The revolt against TV’s self-disciplinary authority, which led TV board to withdraw code seals from 8 stations in April, already has brought the publicized resignation from NAB itself of John W. (Duke) Guider’s WMTW-TV (Ch. 8) Poland Spring, Me. There were reports that other penalized subscribers also had walked out.
The code review board under chairman Donald H. McGannon of the Westinghouse Bcstg. Co. meets June 15 to take stock of the situation and make recommendations to the full TV board, which has the Preparation H matter high on its June 18 agenda.
As is usual when code policies are at issue, nobody at NAB headquarters would talk freely last week in advance of the sessions. But one NAB source told us that “undoubtedly” the review board would move for further action by the TV board in an unspecified number of other Preparation H cases. “The review board has not reversed its unanimous stand on the issue,” he pointed out.
The number of code subscribers stood at 303 just before the April disciplinary sessions. It now is reported down to 284 — a loss of 11 in addition to the 8 whose seals were revoked.
“They’ve bitten off a big chunk here,” WMTW-TV’s Guider told us last week. “They’ll have to back down. Who are these little tin Caesars to set themselves up to tell you what you can broadcast?”

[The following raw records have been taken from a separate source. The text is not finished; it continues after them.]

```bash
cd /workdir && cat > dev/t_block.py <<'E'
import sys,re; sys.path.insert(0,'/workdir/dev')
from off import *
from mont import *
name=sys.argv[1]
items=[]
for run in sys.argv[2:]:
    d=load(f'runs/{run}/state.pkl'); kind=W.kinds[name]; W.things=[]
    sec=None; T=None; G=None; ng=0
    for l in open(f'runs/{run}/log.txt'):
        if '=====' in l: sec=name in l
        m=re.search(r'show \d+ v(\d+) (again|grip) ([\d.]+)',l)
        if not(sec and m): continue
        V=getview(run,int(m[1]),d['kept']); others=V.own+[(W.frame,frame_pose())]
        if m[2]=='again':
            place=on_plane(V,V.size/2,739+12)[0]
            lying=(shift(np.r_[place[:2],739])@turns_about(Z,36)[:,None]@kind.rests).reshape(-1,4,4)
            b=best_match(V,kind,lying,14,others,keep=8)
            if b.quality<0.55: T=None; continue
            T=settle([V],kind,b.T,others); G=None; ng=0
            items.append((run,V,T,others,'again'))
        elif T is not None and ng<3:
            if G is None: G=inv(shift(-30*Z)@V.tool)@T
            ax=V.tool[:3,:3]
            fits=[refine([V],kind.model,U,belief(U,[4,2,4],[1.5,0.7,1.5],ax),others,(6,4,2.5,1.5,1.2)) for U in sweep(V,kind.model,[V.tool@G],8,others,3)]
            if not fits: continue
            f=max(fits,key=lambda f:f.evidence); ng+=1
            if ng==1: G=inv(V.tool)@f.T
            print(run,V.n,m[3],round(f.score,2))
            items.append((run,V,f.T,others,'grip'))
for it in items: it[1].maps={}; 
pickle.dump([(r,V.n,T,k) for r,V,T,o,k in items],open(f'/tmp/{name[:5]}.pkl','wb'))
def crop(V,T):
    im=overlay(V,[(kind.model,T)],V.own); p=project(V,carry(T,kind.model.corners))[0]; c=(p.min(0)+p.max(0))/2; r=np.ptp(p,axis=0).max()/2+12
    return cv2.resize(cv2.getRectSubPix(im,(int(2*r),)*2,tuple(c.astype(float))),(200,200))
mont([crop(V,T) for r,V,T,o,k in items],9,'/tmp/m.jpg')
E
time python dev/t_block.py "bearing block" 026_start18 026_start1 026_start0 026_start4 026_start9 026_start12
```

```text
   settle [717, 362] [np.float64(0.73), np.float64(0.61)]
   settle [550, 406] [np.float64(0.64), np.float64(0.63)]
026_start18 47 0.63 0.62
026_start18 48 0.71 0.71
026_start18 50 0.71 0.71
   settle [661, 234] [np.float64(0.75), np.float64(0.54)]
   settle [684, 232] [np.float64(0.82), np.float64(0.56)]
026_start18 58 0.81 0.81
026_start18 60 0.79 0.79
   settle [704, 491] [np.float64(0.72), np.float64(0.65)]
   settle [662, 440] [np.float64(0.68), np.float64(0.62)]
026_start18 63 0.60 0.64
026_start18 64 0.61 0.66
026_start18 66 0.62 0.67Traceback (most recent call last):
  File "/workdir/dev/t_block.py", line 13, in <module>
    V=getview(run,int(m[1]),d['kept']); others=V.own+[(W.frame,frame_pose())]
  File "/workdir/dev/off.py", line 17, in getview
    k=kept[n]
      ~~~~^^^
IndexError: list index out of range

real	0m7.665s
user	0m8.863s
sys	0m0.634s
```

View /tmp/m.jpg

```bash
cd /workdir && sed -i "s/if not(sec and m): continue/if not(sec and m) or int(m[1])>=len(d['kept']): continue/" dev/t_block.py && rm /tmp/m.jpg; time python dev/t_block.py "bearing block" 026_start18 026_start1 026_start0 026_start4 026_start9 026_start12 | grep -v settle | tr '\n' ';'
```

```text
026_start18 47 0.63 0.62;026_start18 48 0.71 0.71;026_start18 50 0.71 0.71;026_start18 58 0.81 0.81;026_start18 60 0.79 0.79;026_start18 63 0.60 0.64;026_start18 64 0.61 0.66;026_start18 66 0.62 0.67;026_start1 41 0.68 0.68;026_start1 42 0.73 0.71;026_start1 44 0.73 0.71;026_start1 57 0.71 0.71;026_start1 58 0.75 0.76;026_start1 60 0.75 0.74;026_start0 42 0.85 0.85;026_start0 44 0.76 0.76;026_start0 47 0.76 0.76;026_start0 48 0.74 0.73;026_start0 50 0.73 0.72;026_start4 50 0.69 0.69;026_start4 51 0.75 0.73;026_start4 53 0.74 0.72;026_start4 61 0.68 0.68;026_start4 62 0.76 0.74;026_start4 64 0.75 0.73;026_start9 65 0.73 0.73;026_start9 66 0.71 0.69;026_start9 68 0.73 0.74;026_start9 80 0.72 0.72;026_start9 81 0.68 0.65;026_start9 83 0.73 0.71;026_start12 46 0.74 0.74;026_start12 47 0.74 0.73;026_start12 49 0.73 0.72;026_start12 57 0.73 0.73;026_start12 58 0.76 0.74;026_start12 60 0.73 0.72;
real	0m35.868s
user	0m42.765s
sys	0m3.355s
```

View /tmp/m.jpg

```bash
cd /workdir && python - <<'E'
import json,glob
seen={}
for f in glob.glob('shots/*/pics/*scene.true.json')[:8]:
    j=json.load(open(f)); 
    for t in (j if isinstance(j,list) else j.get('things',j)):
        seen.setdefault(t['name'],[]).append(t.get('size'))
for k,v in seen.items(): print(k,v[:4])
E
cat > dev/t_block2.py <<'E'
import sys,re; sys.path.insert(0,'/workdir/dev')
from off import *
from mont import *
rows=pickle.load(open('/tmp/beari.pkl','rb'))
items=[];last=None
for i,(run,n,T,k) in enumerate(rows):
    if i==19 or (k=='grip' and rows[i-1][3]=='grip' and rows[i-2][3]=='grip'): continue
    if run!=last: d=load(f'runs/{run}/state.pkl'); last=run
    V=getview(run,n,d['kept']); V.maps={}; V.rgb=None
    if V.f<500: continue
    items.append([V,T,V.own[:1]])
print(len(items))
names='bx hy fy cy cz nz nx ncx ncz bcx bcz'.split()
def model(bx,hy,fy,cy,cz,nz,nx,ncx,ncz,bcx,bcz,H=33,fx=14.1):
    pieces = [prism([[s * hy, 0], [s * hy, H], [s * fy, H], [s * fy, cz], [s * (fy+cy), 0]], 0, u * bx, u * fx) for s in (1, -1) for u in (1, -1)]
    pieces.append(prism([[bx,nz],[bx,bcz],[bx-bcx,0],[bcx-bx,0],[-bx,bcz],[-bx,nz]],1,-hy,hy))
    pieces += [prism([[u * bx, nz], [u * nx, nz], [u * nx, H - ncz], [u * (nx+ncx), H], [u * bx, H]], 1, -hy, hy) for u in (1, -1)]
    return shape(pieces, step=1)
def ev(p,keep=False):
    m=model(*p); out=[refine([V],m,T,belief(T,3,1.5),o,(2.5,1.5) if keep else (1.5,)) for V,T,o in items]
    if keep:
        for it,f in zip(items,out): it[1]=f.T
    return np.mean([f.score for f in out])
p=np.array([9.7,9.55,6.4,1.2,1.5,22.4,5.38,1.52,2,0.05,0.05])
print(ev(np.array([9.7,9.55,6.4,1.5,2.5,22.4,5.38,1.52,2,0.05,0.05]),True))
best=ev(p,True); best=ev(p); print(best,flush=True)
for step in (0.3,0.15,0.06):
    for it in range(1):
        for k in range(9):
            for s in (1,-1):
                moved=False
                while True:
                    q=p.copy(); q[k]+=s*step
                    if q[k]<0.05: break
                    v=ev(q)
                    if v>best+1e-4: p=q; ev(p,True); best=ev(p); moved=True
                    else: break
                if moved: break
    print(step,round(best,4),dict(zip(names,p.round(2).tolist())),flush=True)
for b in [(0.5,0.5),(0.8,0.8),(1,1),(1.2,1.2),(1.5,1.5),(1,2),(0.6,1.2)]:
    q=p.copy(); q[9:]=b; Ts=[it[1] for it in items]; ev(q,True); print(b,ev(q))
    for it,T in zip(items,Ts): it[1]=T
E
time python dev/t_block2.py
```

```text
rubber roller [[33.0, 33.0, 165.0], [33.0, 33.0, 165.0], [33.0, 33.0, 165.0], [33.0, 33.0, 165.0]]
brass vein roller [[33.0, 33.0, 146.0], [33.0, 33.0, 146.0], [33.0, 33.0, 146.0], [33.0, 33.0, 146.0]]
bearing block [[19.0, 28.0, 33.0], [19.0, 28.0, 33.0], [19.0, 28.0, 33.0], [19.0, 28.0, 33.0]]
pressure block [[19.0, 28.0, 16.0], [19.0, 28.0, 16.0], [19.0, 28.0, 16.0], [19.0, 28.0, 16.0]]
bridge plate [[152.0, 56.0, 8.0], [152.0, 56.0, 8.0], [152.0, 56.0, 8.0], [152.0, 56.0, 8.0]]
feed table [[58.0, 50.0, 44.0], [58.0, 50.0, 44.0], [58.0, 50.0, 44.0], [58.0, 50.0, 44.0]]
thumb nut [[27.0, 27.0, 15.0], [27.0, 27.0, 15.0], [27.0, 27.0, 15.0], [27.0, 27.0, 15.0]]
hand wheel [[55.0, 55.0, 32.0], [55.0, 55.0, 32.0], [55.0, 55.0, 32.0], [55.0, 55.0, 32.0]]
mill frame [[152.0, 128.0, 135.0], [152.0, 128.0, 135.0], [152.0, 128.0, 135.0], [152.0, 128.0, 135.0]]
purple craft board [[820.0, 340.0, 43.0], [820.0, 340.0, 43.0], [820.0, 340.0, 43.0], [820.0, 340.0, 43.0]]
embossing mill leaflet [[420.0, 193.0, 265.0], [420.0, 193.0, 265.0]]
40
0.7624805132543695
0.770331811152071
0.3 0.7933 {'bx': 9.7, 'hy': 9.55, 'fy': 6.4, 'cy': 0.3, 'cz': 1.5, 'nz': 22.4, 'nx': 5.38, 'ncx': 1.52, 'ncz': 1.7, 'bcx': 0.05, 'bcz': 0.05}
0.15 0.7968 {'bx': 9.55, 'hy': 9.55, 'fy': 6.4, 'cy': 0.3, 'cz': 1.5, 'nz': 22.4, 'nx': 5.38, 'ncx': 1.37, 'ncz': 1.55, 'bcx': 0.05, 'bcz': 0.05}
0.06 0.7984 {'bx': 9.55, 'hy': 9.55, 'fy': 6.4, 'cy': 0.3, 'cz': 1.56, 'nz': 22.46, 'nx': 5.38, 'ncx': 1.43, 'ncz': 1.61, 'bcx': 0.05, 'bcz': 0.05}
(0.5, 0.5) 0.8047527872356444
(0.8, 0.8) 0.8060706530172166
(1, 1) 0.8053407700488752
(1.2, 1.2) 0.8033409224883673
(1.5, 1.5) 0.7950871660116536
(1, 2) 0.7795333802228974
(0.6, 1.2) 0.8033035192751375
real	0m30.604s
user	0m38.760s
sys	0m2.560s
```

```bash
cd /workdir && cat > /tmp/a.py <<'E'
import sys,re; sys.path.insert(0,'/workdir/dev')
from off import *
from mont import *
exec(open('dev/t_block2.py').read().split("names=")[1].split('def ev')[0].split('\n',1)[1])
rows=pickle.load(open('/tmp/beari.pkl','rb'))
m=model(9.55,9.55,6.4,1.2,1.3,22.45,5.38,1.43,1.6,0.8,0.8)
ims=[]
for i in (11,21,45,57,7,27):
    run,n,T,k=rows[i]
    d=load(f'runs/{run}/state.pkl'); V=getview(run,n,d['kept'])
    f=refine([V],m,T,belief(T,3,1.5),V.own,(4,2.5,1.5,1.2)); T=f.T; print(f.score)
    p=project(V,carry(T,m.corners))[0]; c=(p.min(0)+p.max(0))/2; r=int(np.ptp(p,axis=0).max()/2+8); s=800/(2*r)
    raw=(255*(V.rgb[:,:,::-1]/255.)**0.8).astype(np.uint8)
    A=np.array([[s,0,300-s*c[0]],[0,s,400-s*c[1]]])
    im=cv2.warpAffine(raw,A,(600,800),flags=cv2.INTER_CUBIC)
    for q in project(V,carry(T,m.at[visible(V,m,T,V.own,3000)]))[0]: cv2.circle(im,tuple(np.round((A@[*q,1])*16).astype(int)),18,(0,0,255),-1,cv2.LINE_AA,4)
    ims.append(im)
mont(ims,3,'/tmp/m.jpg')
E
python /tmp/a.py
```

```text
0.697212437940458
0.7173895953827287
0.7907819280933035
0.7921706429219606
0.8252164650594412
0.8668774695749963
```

In his formal NAB resignation letter, Guider protested that the review board is “100% wrong” in its policy against Preparation H, whose commercial WMTW-TV carries late Sat. night. He complained bitterly that otherwise nobody had ever questioned “highest ethical” operations of his station, which joined NAB when it went on the air in 1954. Guider himself was a communications lawyer in the Washington firm of Hogan & Hartson before taking command of the Poland Spring outlet as pres.gen. mgr. He was a spokesman for broadcasters as long ago as NRA days in 1934.
Image Project Progress: NAB’s TV “image-improvement” committee completed its work at a special meeting June 5, and chairman Clair McCullough (Steinman stations) sounds optimistic about approval of the committee’s program by the NAB board at its Washington meeting June 17.
“The committee is satisfied with its recommendations,” he said, “and we’re quite hopeful that the boai’d will endorse them. If approved, the program could move ahead immediately.” He added that he was optimistic not only about the proposed techniques for putting TV’s best foot forward but also about the prospects of raising funds — reportedly about $600,000 annually for 3 years.
Serving with McCullough are: C. Howard Lane, KOINTV Portland, Ore.; Dwight W. Martin, WAFB-TV Baton Rouge, La.; G. Richard Shafto, WIS-TV Columbia, S.C.; and Willard E. Walbridge, KTRK-TV Houston, Tex.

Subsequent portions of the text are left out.